The environmental impact of traditional fuels and related greenhouse gas emissions (GHGE) has promoted policies driven towards renewable fuels. This review deals with green diesel, a biofuel obtained by catalytic deoxygenation of edible and non-edible biomasses. Green diesel, biodiesel, and petrodiesel are compared, with green diesel being the best option in terms of physical–chemical properties and reduction in GHGE. The deoxygenation process and the related types of catalysts, feedstocks, and operating conditions are presented. Reactor configurations are also discussed, summarizing the experimental studies. Several process simulations and environmental economic analyses—up to larger scales—are gathered from the literature that analyze the potential of green diesel as a substitute for petrodiesel. In addition, current industrial processes for green diesel production are introduced.

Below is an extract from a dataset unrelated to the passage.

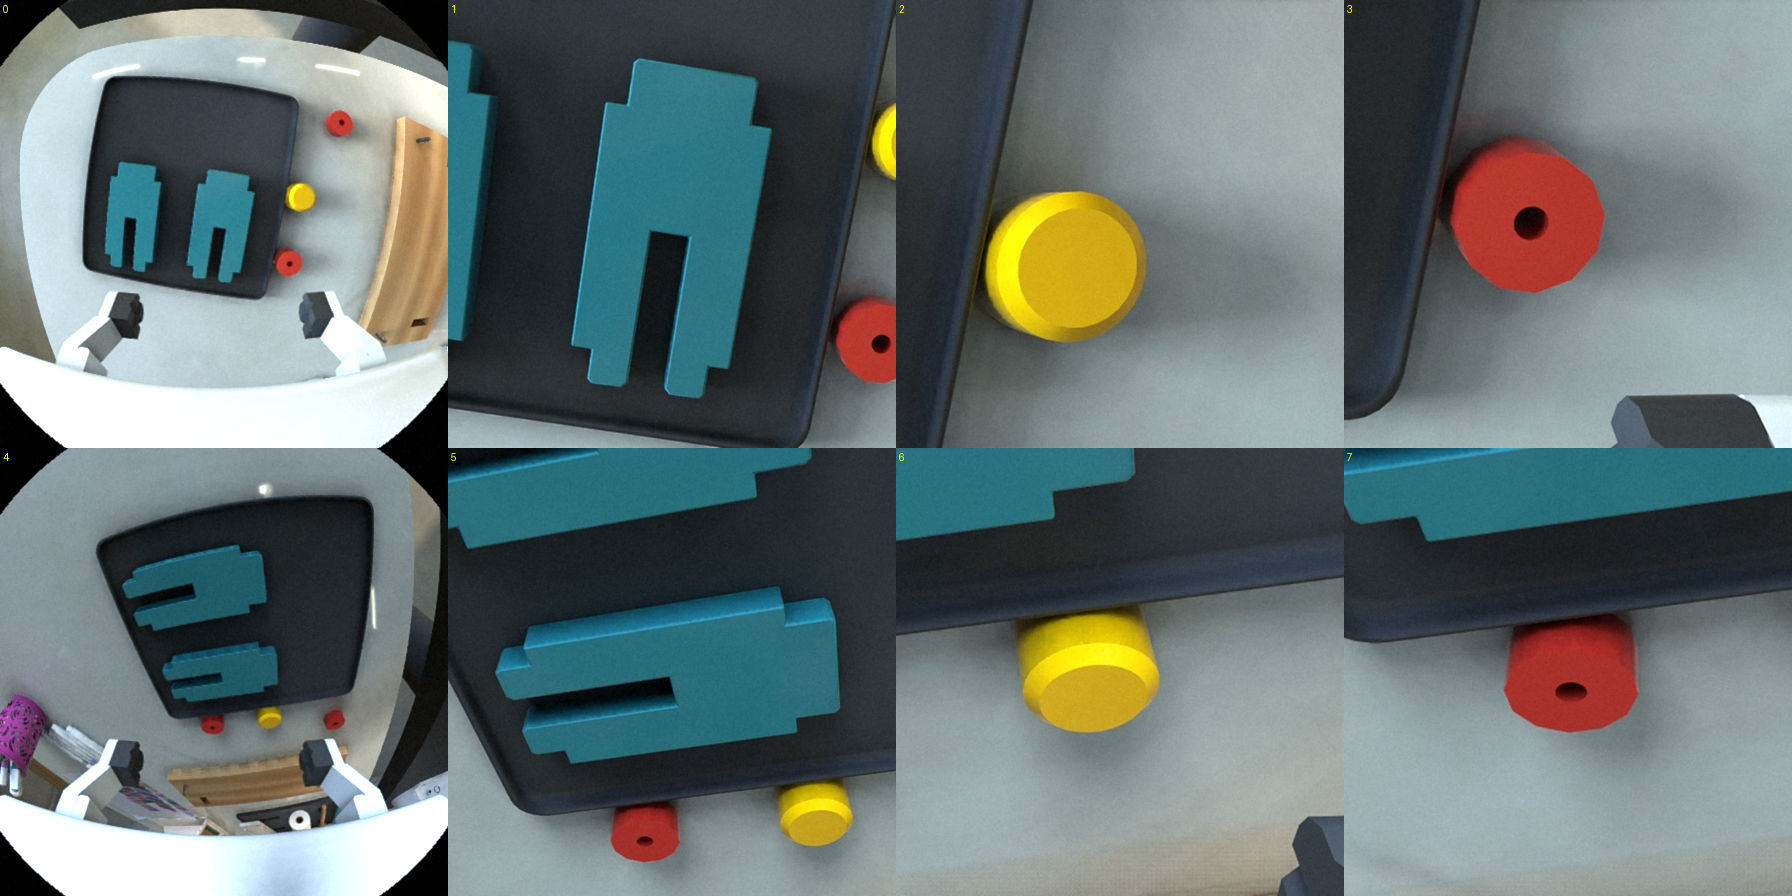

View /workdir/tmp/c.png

Future research and development efforts should concern catalysts and the use of waste biomasses as feedstock, as well as the arrangement of national and international policies.

Suggested Citation

  • Stefania Lucantonio & Andrea Di Giuliano & Leucio Rossi & Katia Gallucci, 2023. "Green Diesel Production via Deoxygenation Process: A Review," Energies, MDPI, vol. 16(2), pages 1-44, January.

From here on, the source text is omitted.